Based on a novel by Anthony Burgess, Stanley Kubrick’s cinematic endeavor depicts a dystopian reality not too different from the world today.

“A world in which all older people stayed indoors with their televisions on,” Malcolm McDowell told during an interview for the News.

“And that’s basically what happened. It’s just the young people out there doing drugs — and he foretold all this before the drug explosion.”

How the Idea was Born

The book was released in 1962, which was way “before huge gang violence and drugs happened,” McDowell said. “I don’t see any aversion therapy, thank God, but it’s amazing how there’s so many people incarcerated in America. We are so backward in our thinking, we are so medieval.”

The actor also reminisced about his encounters with Burgess and talked about how the writer first came up with the idea for this grim dystopian vision of our future so vividly painted with white, black and that certain shade of ultra-viole(n)t.

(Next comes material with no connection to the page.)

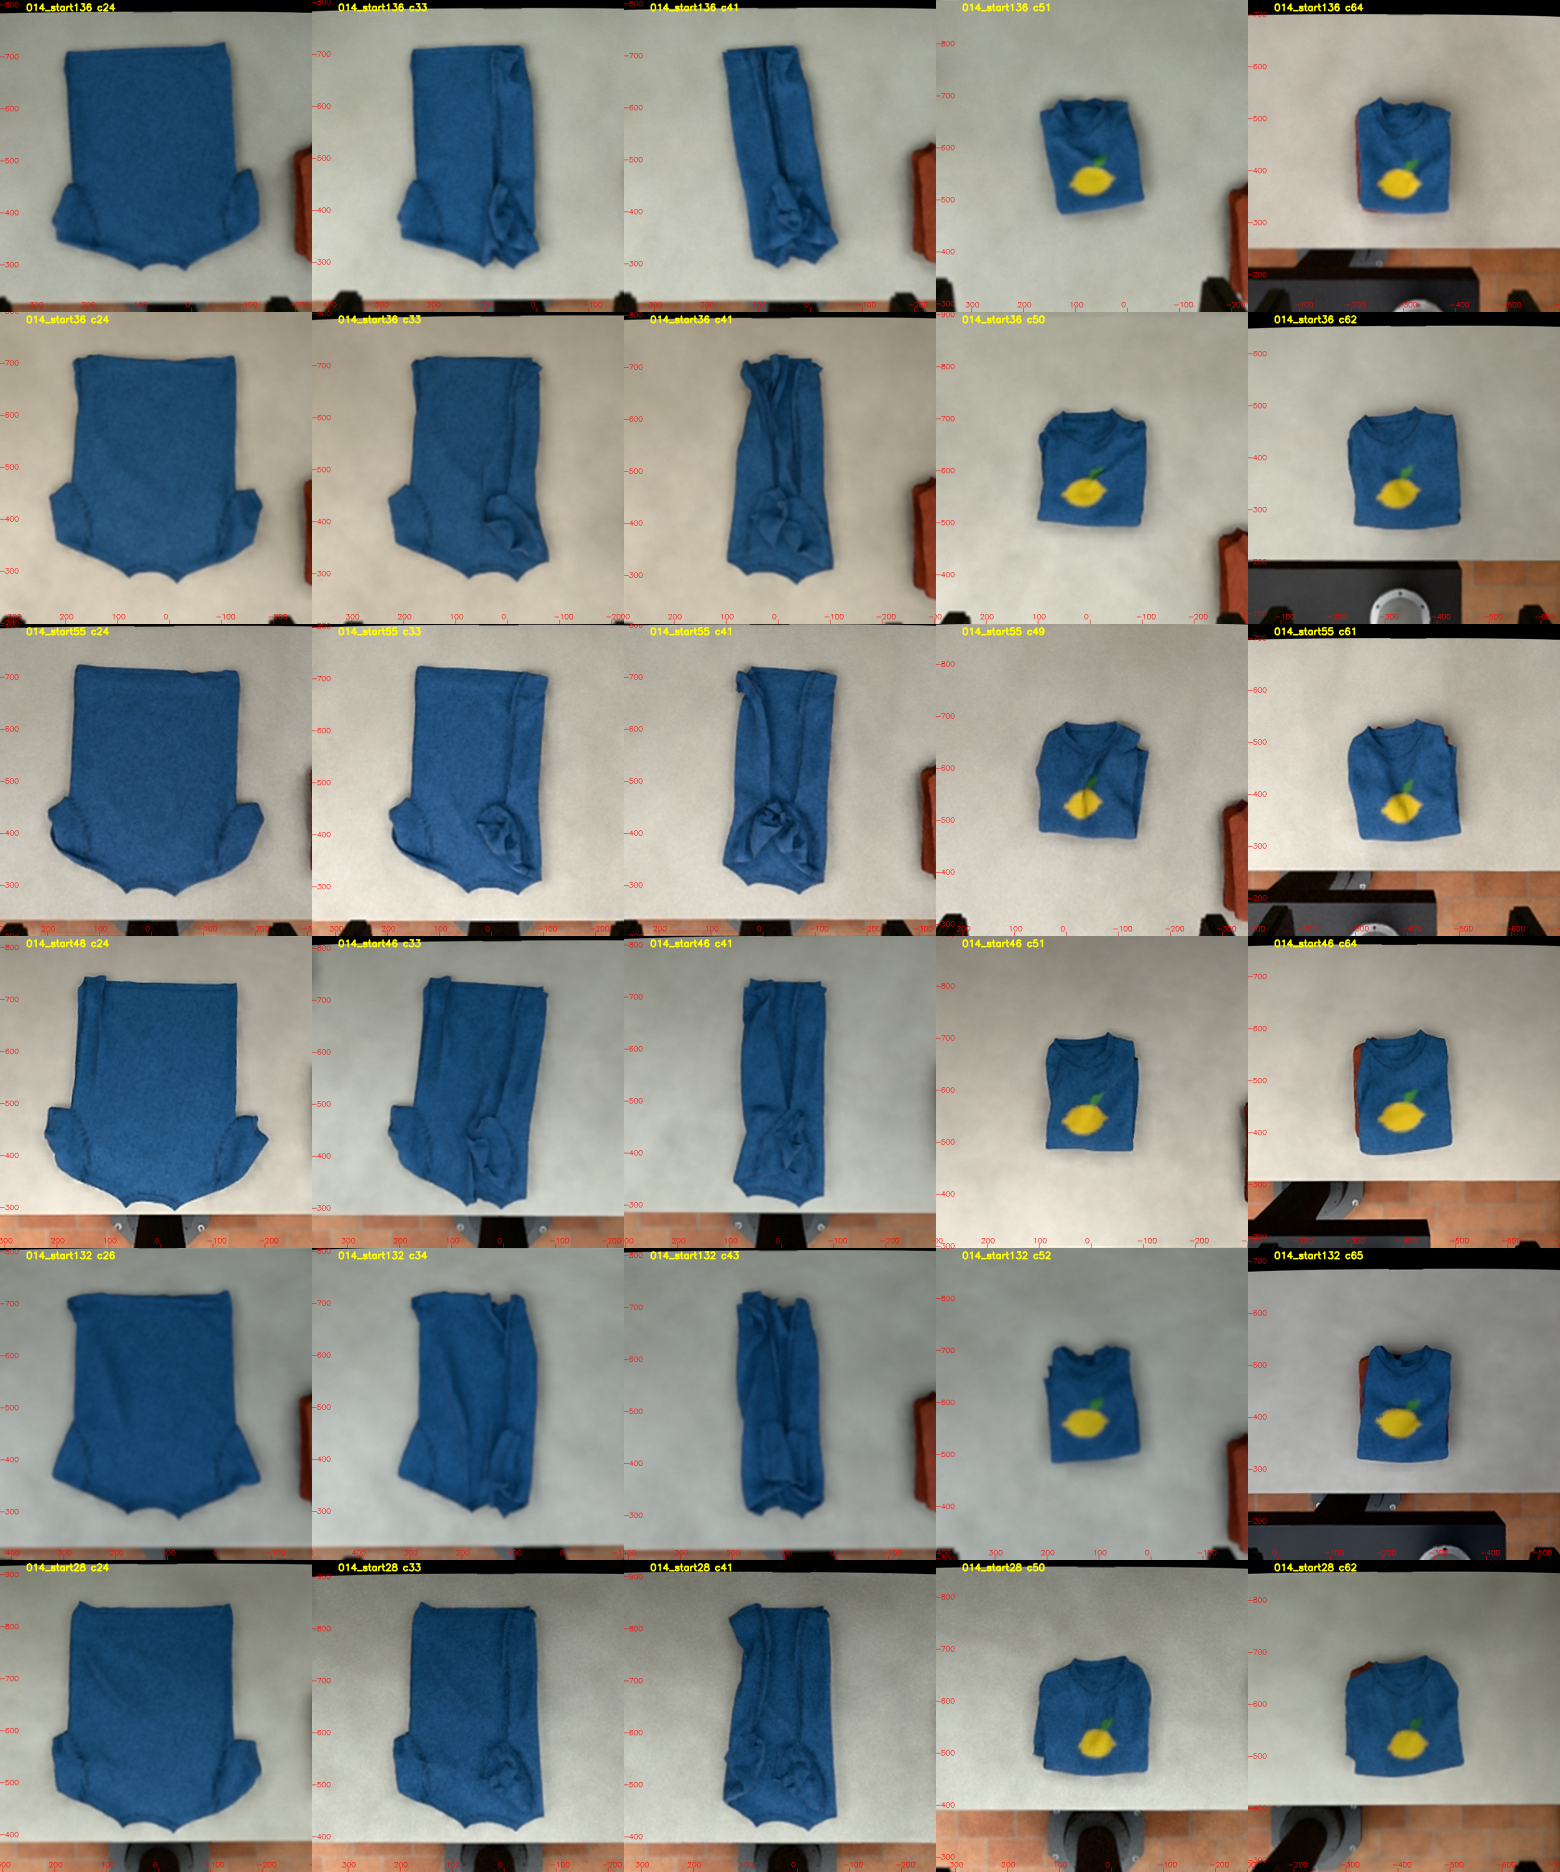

“He told me it came to him while he was in Moscow on an exchange visit. He was sitting in a coffee bar on a warm night near the window with a group of Russian friends, when a menacing group of “Muscovite thugs” creepily pressed their faces against the window.”

This experience apparently triggered the idea for the book, as well as for the creation of Nadsat, the strange English/Russian/Yiddish slang language used by the youth of “A Clockwork Orange.”

“Nobody comments about Anthony Burgess anymore, but he is the real genius here,” said McDowell.